Donnerstag, 20. September 2007

KUR(zurlaub)?

Vor gut zweieinhalb Wochen hat es mich in die schöne Steiermark, in das grüne Herz Österreichs (siehe links), verschlagen, wo ich insgesamt drei Wochen einem Rehabilitationsaufenthalt frönen darf. Wenn Ihr glaubt, es handle sich dabei um eine „Erholung“, habt Ihr Euch aber ordentlich getäuscht und auch mit den romantischen Kur-Vorstellungen (Kurschatten o.ä.), muss ich aufräumen, denn weder Heilung/Regeneration noch die Findung des Adonis (weil Adonis als DER Gott der Schönheit/des Körperkultes als regelrechte Antithese zu einer Kur zu verstehen ist!) darf man sich von einem solchen Kuraufenthalt erhoffen.

Die Wahrheit sieht ANDERS aus: Tagtäglich hetzt man nämlich von der morgendlichen Gymnastikstunde (wahlweise um 6:20 Uhr oder 6:40 Uhr) zum überaus (*räusperräusper*) reichhaltigen Frühstückstisch, schnappt sich dort sein/ihr vorbereitetes Marmeladenbrot und stürmt damit in die um 7:40 Uhr angesetzte Schulung. Ist man nach diesem Programm noch immer nicht erwacht, empfiehlt es sich drei Runden durch arschkaltes Kneippwasser zu waten. Der Kreislauf sollte spätestens jetzt genug in Schwung sein, um sämtliche Therapiemaßnahmen – und jetzt wird’s wirklich wirklich grauslich...uuuuaaaaaahhh – a la Fango (Heilschlamm), medizinische Heil-, CO2- und Heubäder sowie (Nacken-, Rücken- etc.)Massagen schad- und klaglos zu überstehen. Weil der Therapieplan mit all diesen widerlichen (*räusperräusper*) Terminen dermaßen vollgestopft ist, gilt es als Kunststück, all dem zeitlich gerecht zu werden und überall pünktlich zu erscheinen.

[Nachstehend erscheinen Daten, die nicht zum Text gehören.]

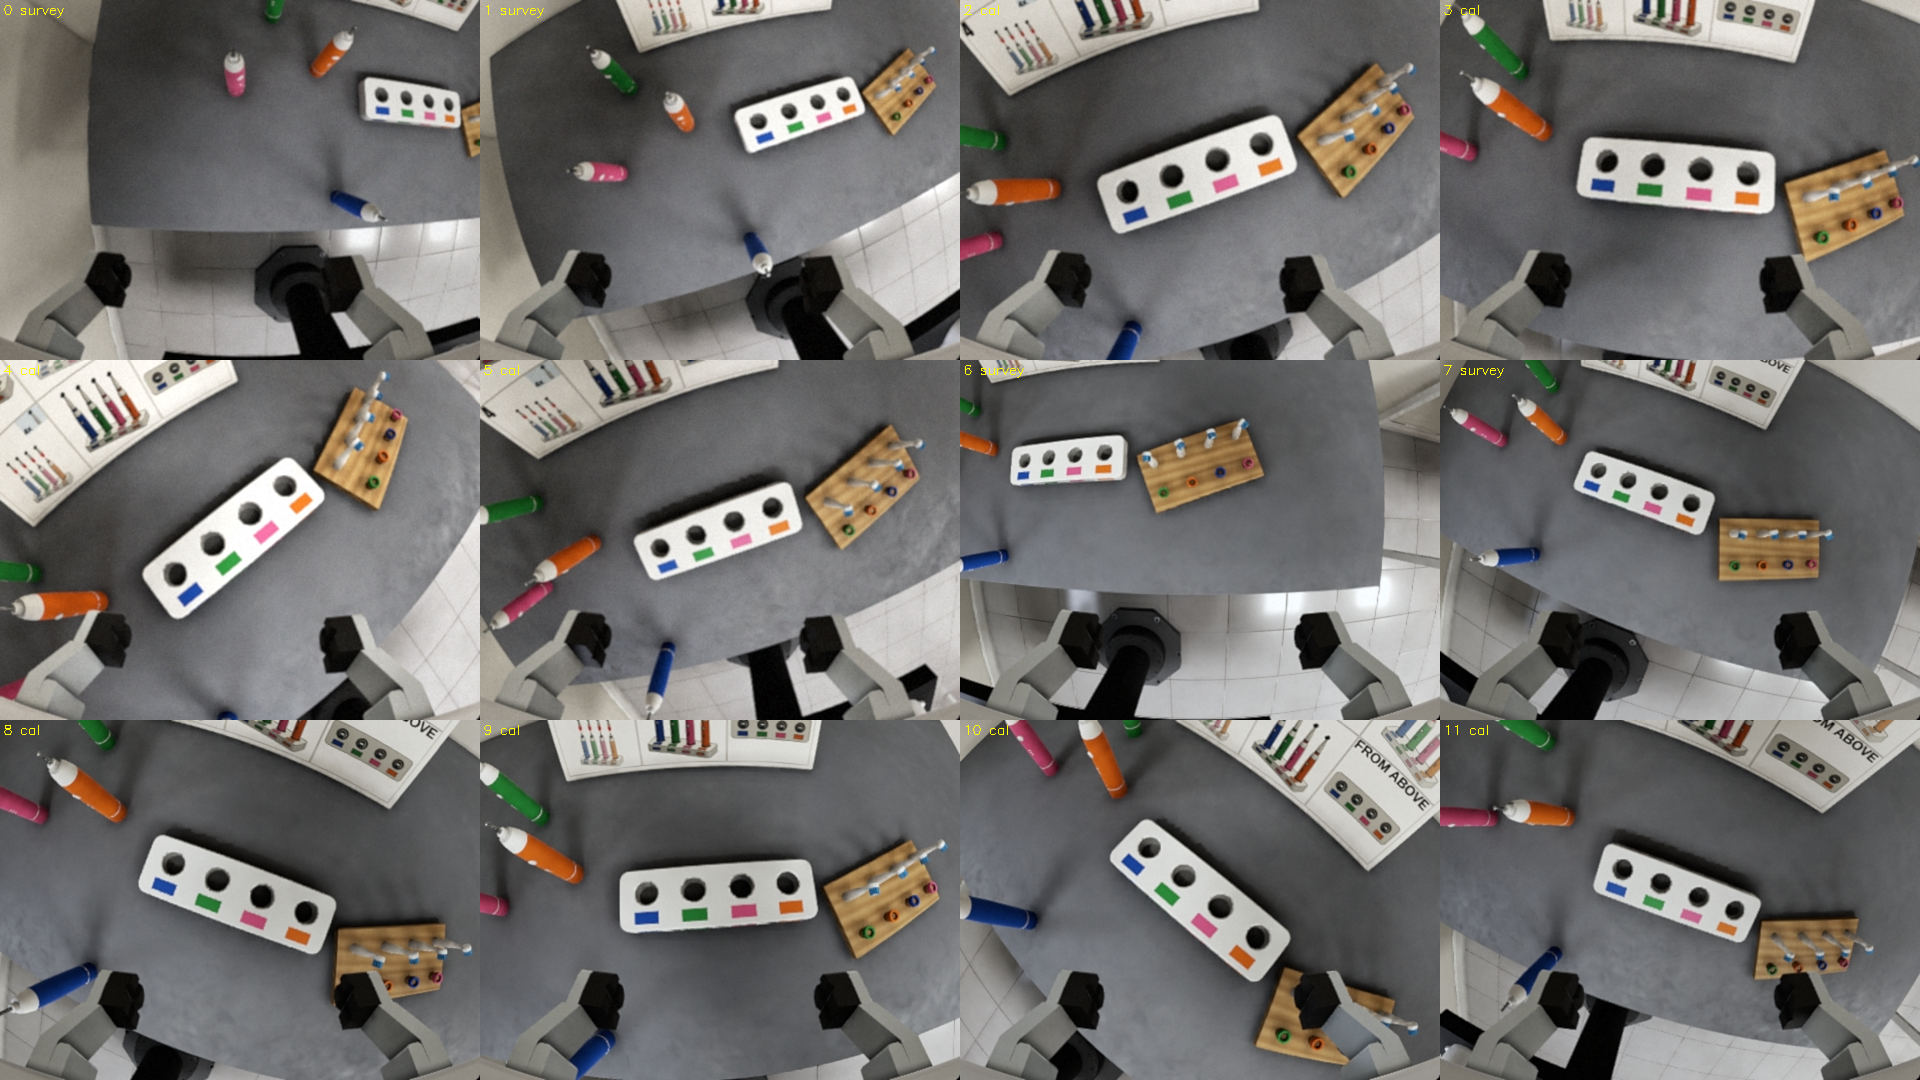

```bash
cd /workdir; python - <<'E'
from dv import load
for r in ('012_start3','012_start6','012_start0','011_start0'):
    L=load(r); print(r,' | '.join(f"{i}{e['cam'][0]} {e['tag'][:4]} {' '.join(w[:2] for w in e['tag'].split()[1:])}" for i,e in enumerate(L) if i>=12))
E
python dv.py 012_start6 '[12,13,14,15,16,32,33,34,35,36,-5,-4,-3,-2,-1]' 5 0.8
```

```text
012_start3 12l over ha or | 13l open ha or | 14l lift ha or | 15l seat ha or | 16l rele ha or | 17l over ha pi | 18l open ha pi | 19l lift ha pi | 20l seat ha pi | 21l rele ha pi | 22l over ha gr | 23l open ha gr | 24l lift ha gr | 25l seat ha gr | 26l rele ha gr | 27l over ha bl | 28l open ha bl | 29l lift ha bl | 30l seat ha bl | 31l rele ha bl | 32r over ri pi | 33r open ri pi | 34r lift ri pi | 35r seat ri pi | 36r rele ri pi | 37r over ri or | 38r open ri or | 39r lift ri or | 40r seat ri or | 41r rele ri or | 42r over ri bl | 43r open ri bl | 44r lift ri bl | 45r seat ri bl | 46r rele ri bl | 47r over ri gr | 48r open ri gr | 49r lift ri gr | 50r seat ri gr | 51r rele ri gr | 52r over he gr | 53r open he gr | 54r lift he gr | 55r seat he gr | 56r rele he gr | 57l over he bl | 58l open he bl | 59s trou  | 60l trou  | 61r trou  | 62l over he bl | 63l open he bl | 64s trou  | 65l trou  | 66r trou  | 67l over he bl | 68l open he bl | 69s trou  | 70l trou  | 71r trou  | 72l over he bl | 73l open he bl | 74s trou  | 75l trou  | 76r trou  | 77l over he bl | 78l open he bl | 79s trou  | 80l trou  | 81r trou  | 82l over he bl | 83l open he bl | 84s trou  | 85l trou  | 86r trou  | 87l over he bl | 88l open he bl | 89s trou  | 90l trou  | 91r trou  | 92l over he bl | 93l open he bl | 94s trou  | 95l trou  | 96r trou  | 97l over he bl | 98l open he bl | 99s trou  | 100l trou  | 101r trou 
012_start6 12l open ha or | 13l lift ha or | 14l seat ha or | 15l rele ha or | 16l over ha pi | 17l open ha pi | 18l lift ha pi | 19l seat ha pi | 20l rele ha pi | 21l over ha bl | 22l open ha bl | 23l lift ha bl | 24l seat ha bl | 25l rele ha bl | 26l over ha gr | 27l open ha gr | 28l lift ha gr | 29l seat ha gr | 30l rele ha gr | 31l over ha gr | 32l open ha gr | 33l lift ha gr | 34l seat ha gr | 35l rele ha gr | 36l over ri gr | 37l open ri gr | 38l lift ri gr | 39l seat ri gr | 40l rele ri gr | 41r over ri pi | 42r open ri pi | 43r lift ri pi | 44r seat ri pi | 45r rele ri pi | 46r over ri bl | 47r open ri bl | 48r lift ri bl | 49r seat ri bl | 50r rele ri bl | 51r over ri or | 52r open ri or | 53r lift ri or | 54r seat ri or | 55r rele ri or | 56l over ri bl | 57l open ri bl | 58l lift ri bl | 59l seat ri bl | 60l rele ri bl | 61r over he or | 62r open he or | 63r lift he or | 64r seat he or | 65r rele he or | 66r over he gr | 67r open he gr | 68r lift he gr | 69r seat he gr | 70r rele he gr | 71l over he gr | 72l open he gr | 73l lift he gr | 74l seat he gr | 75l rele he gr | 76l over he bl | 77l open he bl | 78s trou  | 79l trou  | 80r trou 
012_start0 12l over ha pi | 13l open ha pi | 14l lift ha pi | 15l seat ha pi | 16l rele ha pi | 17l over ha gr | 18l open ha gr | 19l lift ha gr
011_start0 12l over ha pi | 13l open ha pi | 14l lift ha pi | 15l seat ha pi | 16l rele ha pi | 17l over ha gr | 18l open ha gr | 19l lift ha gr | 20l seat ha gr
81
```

Vom phänomenal gesunden Mittagessen gestärkt spaziert sich's danach zumeist wunderbar mitten durch die herbstlich gefärbten steiermärkischen Wälder, ehe man sich zur nachmittäglichen Schulungseinheit wieder im Zentrum einfindet. Mit viel Glück bekommt man beim Bluthochdruck-Vortrag von einer jungen, sichtlich nervösen Turnusärztin jenen Freibrief ausgestellt, der einem täglich ganze acht Liter Rotwein (statt einem Achtel Liter) zu trinken gewährt! Wären all die anwesenden Kurgäste nicht derart auf ihre eigene Gesundheit bedacht (oder aufmerksamer?!?!) gewesen, hätte vielleicht jemand die junge Ärztin auf ihren Irrtum hingewiesen…

Eigentlich grenzt es an ein Wunder, dass ich nach diesen Erfahrungen wieder heil nach Wien zurückkehren werde. Nicht Regen und Besuch sind des Kurgastes Fluch, vielmehr die strapaziösen Heilmaßnahmen und die nutzbringenden Referate zur Erhaltung der Gesundheit!